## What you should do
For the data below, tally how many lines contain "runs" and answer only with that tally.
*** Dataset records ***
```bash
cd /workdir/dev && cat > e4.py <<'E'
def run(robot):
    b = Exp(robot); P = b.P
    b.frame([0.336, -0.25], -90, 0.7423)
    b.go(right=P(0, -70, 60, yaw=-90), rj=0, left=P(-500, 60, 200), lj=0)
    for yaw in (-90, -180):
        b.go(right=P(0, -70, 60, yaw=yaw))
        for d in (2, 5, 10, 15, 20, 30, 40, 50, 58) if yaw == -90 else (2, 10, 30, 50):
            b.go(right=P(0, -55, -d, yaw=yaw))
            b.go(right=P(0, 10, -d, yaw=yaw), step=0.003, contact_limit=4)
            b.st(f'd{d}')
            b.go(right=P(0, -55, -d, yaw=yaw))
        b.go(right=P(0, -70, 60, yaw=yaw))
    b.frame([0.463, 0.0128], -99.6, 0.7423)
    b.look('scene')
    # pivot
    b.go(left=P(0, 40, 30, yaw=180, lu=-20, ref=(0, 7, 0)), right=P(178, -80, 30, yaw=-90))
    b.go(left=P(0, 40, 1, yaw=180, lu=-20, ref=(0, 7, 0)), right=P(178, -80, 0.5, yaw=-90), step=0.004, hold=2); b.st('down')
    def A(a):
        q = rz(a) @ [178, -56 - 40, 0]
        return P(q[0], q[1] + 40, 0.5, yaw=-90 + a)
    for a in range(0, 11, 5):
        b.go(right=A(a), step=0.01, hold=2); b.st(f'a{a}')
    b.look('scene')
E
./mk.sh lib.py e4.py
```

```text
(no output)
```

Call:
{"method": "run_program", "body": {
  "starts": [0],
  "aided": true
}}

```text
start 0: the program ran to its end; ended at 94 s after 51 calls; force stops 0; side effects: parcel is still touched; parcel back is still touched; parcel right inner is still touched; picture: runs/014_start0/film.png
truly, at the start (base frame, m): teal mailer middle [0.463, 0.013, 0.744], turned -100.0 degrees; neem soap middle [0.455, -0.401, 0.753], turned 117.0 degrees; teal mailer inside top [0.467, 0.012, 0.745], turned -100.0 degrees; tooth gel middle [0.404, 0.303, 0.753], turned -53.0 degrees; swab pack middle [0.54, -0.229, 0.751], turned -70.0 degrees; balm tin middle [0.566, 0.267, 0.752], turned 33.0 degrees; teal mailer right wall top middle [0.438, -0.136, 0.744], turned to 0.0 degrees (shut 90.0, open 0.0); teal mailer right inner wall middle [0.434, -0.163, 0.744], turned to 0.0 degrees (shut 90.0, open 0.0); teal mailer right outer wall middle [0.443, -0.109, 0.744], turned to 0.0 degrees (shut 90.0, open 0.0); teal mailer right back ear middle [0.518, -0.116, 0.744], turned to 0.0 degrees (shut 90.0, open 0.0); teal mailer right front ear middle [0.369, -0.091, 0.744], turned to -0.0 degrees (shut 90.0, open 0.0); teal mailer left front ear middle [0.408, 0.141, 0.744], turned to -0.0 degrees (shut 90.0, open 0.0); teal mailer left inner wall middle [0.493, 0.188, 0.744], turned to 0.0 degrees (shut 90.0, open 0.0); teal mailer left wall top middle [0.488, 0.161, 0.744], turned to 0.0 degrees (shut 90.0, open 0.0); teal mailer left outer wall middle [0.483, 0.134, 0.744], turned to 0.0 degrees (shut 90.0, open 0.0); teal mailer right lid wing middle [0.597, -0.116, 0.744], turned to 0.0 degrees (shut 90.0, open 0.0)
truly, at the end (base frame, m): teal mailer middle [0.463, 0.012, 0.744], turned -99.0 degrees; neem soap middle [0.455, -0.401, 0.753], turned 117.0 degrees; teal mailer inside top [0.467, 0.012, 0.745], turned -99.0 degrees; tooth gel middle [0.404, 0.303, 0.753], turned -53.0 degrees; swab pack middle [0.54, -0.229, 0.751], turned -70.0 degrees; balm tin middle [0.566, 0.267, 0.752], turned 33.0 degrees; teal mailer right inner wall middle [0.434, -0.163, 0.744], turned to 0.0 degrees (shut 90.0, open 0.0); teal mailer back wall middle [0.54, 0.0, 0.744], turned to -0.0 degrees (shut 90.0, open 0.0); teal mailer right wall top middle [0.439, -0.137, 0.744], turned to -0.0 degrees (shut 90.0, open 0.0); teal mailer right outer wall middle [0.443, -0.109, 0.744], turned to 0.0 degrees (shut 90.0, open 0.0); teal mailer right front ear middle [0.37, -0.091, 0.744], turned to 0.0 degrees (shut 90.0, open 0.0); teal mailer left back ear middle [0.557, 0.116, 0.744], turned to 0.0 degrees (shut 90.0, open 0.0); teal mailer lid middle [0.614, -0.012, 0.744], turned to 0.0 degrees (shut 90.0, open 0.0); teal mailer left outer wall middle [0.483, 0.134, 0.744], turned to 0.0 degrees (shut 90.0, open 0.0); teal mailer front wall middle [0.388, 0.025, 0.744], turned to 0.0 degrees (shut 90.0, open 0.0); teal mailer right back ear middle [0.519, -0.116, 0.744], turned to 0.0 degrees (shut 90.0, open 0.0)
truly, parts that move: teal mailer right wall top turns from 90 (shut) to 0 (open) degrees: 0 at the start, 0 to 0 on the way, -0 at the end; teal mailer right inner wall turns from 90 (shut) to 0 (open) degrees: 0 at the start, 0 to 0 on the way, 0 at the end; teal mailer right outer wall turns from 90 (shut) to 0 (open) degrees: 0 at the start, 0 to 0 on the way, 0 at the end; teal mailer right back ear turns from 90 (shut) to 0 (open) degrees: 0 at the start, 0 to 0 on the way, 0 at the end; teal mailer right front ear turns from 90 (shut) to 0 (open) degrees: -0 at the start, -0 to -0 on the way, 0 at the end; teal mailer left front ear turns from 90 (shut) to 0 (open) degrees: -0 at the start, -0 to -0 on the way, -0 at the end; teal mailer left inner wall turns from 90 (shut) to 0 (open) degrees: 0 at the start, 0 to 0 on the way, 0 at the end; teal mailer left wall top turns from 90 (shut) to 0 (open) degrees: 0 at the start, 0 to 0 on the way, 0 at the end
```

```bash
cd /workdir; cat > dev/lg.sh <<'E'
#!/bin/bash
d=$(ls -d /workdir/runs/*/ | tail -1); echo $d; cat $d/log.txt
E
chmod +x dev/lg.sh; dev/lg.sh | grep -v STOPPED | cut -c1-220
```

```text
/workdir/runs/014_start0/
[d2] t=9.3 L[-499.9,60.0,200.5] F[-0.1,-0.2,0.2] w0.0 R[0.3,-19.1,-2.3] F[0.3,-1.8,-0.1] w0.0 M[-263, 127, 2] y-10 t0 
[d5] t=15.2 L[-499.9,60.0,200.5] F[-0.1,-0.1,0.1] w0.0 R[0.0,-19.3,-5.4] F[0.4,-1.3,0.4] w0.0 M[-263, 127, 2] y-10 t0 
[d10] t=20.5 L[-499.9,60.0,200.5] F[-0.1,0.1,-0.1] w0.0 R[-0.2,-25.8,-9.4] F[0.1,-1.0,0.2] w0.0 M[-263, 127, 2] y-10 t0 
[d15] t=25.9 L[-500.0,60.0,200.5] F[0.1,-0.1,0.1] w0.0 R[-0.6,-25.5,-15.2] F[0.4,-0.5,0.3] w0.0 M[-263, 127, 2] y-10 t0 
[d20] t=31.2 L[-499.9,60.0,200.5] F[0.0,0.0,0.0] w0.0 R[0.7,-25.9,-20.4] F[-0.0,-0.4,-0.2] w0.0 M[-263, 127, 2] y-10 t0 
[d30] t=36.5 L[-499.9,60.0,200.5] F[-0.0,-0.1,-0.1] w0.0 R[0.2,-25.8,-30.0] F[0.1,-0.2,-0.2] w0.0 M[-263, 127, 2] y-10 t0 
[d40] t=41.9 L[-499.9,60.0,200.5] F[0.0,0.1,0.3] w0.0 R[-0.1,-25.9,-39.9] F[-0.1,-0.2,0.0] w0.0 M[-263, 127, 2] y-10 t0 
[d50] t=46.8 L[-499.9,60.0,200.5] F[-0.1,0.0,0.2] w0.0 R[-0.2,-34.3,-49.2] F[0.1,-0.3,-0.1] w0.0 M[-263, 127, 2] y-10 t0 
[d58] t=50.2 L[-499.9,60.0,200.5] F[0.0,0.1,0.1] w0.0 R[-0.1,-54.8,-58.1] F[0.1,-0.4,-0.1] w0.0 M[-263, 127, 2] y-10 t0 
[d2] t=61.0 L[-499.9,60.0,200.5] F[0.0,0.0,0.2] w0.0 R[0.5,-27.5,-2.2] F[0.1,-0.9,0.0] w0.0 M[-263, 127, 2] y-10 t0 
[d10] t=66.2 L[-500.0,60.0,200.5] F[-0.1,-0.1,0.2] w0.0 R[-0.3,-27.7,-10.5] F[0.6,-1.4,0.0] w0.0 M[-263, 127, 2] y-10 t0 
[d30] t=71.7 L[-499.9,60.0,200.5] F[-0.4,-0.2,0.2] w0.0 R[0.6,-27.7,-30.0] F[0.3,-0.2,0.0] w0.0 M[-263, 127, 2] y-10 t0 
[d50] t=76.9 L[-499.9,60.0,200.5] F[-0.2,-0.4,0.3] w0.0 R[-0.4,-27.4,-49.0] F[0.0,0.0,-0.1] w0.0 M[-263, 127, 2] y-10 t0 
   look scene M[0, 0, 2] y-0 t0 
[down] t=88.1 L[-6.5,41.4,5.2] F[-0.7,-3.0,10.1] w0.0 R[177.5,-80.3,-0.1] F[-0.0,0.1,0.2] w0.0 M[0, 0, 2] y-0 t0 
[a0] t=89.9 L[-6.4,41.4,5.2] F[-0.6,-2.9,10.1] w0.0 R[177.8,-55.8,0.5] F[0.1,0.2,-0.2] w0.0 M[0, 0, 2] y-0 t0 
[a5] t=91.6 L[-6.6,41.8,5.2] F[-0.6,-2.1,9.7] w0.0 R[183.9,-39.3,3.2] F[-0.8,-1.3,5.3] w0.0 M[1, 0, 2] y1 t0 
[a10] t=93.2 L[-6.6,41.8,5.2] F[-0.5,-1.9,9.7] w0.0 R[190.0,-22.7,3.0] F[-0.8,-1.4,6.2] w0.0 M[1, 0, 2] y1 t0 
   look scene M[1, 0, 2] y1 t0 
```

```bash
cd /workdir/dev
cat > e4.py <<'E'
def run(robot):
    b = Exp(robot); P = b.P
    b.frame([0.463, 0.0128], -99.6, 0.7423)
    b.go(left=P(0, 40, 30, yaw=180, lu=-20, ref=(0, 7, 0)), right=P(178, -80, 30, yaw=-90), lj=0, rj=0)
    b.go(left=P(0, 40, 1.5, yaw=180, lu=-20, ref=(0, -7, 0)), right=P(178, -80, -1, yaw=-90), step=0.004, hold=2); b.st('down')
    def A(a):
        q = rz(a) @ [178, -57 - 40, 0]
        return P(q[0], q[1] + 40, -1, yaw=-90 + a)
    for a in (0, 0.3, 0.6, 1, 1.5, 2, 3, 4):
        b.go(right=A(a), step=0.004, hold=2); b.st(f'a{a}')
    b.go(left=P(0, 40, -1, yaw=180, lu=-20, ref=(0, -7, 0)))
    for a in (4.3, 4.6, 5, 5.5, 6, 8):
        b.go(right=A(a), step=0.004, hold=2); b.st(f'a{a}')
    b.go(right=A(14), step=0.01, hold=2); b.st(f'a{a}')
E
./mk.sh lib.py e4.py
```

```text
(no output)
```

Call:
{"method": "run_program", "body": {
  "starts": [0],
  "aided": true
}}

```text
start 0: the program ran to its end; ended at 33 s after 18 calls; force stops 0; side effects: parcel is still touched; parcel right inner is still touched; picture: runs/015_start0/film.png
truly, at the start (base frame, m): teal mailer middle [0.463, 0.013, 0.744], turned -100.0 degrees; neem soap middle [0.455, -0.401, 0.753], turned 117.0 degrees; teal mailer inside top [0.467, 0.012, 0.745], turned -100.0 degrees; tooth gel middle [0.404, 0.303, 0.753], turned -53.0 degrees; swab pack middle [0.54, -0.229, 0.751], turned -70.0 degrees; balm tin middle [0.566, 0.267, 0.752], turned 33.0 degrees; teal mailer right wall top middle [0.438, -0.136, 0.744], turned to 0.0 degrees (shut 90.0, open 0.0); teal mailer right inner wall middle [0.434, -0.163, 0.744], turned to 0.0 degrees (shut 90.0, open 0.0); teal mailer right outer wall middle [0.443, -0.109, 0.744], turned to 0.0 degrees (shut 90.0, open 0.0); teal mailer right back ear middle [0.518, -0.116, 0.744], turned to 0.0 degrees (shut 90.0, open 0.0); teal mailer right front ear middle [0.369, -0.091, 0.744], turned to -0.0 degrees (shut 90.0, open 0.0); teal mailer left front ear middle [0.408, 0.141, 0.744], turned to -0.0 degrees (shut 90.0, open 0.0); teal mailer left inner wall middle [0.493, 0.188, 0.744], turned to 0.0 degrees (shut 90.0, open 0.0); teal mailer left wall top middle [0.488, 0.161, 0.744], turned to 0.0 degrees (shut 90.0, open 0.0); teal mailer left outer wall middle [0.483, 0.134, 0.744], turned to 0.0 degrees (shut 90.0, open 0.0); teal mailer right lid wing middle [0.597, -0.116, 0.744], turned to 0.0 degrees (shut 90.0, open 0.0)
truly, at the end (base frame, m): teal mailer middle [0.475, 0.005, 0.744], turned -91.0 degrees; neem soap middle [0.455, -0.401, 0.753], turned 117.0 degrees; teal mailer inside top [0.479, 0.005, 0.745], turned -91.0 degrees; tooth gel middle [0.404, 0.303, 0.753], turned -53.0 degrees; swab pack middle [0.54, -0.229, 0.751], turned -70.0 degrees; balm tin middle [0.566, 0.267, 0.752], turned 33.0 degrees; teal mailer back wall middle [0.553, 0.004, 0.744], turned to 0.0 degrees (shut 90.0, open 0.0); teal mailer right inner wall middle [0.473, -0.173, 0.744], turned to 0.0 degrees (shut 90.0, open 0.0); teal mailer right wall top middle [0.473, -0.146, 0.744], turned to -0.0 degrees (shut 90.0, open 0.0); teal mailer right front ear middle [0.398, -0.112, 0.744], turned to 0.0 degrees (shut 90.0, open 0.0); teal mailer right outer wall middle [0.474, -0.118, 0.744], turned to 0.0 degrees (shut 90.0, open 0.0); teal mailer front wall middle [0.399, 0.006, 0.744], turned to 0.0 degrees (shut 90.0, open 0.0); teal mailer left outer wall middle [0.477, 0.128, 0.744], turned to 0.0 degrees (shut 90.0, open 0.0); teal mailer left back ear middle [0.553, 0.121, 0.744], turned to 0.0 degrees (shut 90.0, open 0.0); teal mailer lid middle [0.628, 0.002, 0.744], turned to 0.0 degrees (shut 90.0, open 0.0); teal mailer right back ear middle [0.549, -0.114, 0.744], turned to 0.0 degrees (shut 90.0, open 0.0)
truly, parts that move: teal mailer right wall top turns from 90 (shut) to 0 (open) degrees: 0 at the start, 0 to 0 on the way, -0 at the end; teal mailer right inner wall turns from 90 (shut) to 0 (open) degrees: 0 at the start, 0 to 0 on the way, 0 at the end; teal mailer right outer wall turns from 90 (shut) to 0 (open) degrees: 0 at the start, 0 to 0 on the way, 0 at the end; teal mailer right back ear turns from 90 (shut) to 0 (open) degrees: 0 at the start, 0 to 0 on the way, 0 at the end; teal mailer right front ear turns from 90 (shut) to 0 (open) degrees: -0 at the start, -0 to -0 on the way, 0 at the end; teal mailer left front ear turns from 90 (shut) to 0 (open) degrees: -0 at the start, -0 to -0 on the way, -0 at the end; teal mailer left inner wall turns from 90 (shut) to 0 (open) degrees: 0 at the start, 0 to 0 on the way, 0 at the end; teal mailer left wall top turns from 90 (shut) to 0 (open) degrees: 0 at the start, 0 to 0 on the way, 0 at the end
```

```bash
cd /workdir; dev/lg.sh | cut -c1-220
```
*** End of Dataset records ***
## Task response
4